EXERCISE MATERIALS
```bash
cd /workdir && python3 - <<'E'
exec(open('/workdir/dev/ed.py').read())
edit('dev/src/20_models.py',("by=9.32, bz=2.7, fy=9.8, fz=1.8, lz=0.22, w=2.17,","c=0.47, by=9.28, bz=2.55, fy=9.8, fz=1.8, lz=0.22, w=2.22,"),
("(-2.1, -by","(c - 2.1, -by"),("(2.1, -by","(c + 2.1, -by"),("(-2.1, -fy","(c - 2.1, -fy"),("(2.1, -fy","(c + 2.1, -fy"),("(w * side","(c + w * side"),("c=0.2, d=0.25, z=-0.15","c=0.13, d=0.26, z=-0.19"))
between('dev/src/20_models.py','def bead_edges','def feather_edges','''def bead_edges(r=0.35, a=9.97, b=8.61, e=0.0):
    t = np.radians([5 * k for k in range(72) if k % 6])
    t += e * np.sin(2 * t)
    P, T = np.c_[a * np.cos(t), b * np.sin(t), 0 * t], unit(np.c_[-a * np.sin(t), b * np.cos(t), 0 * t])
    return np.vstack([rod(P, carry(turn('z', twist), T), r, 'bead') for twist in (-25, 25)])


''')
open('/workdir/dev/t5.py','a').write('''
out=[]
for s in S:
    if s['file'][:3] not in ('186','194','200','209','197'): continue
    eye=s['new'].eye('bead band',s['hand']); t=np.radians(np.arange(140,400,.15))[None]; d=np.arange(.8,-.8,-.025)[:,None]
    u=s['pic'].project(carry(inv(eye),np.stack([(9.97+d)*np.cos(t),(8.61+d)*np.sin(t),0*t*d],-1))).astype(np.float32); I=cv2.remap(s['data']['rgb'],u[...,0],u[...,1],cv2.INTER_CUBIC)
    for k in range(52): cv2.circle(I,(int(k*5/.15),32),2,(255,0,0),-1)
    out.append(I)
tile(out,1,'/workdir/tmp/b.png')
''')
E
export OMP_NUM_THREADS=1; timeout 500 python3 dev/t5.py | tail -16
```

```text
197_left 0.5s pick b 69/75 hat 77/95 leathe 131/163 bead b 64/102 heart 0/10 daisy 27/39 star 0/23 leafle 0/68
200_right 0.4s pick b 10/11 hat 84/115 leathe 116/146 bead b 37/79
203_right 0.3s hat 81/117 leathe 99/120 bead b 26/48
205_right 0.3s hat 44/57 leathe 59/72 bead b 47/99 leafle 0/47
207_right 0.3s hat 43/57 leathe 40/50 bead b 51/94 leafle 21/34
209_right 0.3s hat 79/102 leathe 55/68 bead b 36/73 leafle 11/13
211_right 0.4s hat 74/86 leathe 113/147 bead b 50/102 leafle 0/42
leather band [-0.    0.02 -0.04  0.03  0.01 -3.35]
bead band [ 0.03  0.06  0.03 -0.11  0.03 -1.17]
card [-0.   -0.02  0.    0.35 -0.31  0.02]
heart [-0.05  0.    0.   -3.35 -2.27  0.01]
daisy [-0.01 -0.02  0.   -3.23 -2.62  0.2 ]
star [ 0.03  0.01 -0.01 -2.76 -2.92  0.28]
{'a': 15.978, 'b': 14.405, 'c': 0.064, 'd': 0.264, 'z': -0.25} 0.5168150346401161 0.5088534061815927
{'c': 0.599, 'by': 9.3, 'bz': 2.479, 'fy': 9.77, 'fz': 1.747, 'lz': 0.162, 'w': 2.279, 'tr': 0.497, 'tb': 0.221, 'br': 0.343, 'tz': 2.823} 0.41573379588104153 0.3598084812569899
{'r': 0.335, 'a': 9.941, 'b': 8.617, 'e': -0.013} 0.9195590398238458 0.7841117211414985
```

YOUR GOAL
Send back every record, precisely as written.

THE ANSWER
```bash
cd /workdir && python3 - <<'E'
exec(open('/workdir/dev/ed.py').read())
edit('dev/src/20_models.py',("by=9.32, bz=2.7, fy=9.8, fz=1.8, lz=0.22, w=2.17,","c=0.47, by=9.28, bz=2.55, fy=9.8, fz=1.8, lz=0.22, w=2.22,"),
("(-2.1, -by","(c - 2.1, -by"),("(2.1, -by","(c + 2.1, -by"),("(-2.1, -fy","(c - 2.1, -fy"),("(2.1, -fy","(c + 2.1, -fy"),("(w * side","(c + w * side"),("c=0.2, d=0.25, z=-0.15","c=0.13, d=0.26, z=-0.19"))
between('dev/src/20_models.py','def bead_edges','def feather_edges','''def bead_edges(r=0.35, a=9.97, b=8.61, e=0.0):
    t = np.radians([5 * k for k in range(72) if k % 6])
    t += e * np.sin(2 * t)
    P, T = np.c_[a * np.cos(t), b * np.sin(t), 0 * t], unit(np.c_[-a * np.sin(t), b * np.cos(t), 0 * t])
    return np.vstack([rod(P, carry(turn('z', twist), T), r, 'bead') for twist in (-25, 25)])


''')
open('/workdir/dev/t5.py','a').write('''
out=[]
for s in S:
    if s['file'][:3] not in ('186','194','200','209','197'): continue
    eye=s['new'].eye('bead band',s['hand']); t=np.radians(np.arange(140,400,.15))[None]; d=np.arange(.8,-.8,-.025)[:,None]
    u=s['pic'].project(carry(inv(eye),np.stack([(9.97+d)*np.cos(t),(8.61+d)*np.sin(t),0*t*d],-1))).astype(np.float32); I=cv2.remap(s['data']['rgb'],u[...,0],u[...,1],cv2.INTER_CUBIC)
    for k in range(52): cv2.circle(I,(int(k*5/.15),32),2,(255,0,0),-1)
    out.append(I)
tile(out,1,'/workdir/tmp/b.png')
''')
E
export OMP_NUM_THREADS=1; timeout 500 python3 dev/t5.py | tail -16
```

```text
197_left 0.5s pick b 69/75 hat 77/95 leathe 131/163 bead b 64/102 heart 0/10 daisy 27/39 star 0/23 leafle 0/68
200_right 0.4s pick b 10/11 hat 84/115 leathe 116/146 bead b 37/79
203_right 0.3s hat 81/117 leathe 99/120 bead b 26/48
205_right 0.3s hat 44/57 leathe 59/72 bead b 47/99 leafle 0/47
207_right 0.3s hat 43/57 leathe 40/50 bead b 51/94 leafle 21/34
209_right 0.3s hat 79/102 leathe 55/68 bead b 36/73 leafle 11/13
211_right 0.4s hat 74/86 leathe 113/147 bead b 50/102 leafle 0/42
leather band [-0.    0.02 -0.04  0.03  0.01 -3.35]
bead band [ 0.03  0.06  0.03 -0.11  0.03 -1.17]
card [-0.   -0.02  0.    0.35 -0.31  0.02]
heart [-0.05  0.    0.   -3.35 -2.27  0.01]
daisy [-0.01 -0.02  0.   -3.23 -2.62  0.2 ]
star [ 0.03  0.01 -0.01 -2.76 -2.92  0.28]
{'a': 15.978, 'b': 14.405, 'c': 0.064, 'd': 0.264, 'z': -0.25} 0.5168150346401161 0.5088534061815927
{'c': 0.599, 'by': 9.3, 'bz': 2.479, 'fy': 9.77, 'fz': 1.747, 'lz': 0.162, 'w': 2.279, 'tr': 0.497, 'tb': 0.221, 'br': 0.343, 'tz': 2.823} 0.41573379588104153 0.3598084812569899
{'r': 0.335, 'a': 9.941, 'b': 8.617, 'e': -0.013} 0.9195590398238458 0.7841117211414985
```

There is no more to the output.